Americans have high enough immunity to ward off the threat posed by the BA.2 Omicron COVID-19 variant to some extent, according to Rochelle Walensky, director of the Centers for Disease Control and Prevention (CDC).
“The high level of immunity in the population from vaccines, boosters, and previous infection will provide some level of protection against BA.2,” Walensky said during a press briefing by the White House COVID-19 response team and officials from the Department of Health and Human Services (HHS) on April 5.
“Looking across the country, we see that 95 percent of counties are reporting low COVID-19 community levels, which represent over 97 percent of the U.S. population,” she said.
Health officials said BA.2 is estimated to account for 72 percent of all circulating COVID-19 variants in the country. All regions of the United States have reported the strain to be the dominant variant, the CDC director said.
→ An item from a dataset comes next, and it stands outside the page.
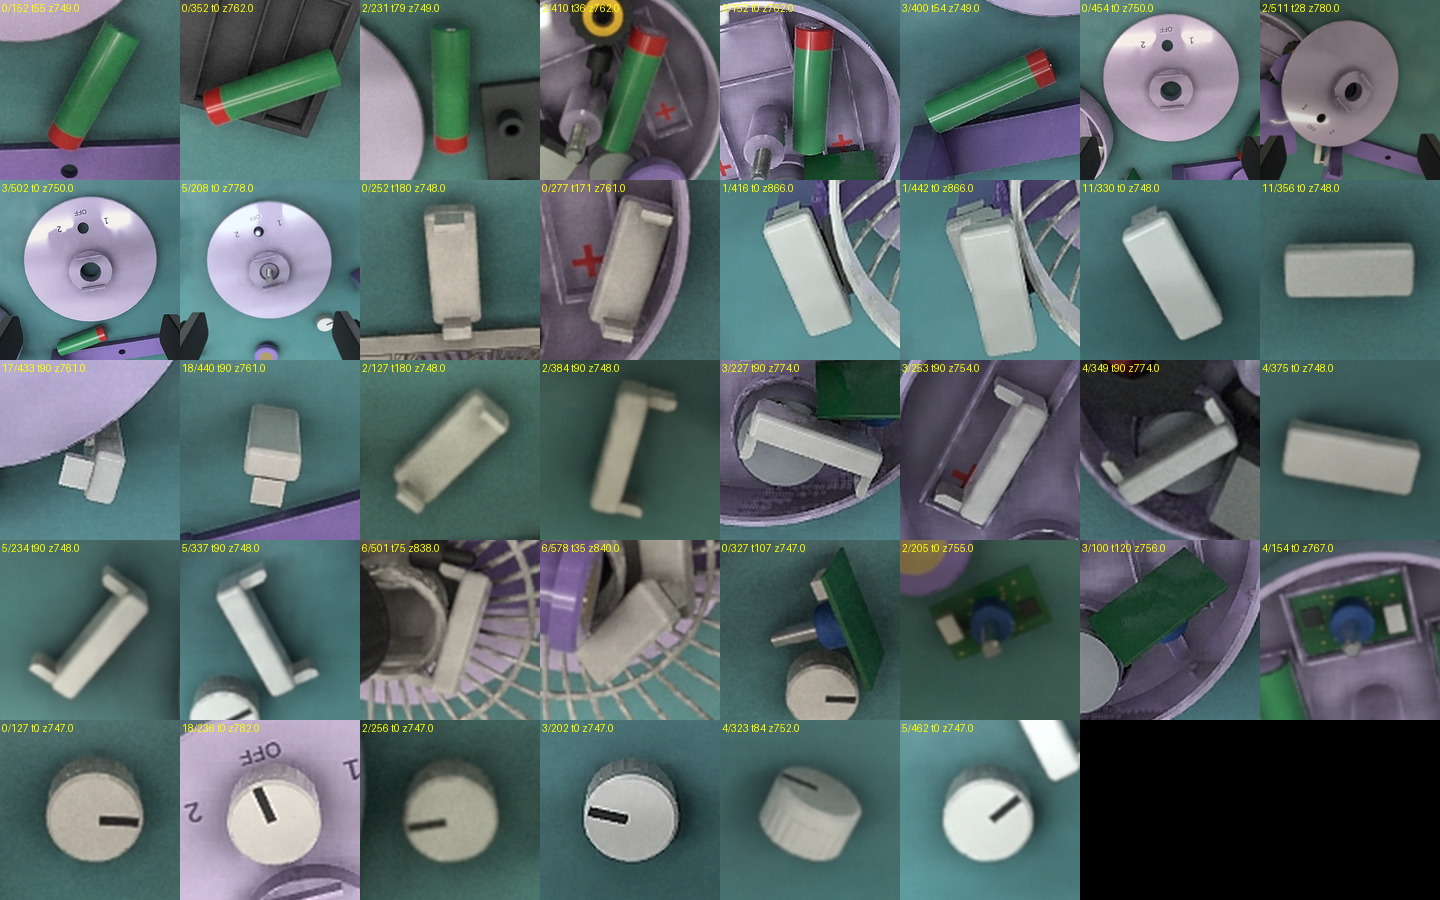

At the beginning of February 2022, BA.2 only made up around one percent of COVID-19 variants in the United States.
Although Walensky said there’s no evidence that BA.2 causes more severe disease and evades immune protection compared to the BA.1 strain, it “does appear to be more transmissible,” she added.
The seven-day daily average of cases, as of April 5, was roughly 25,000 per day, which is lower by four percent compared to the previous week, the CDC director stated.
The seven-day average of hospital admissions was about 14,000 per day, a weekly decrease of 17 percent. Seven-day average daily deaths were about 570 per day, almost 16 percent lower compared to the previous week.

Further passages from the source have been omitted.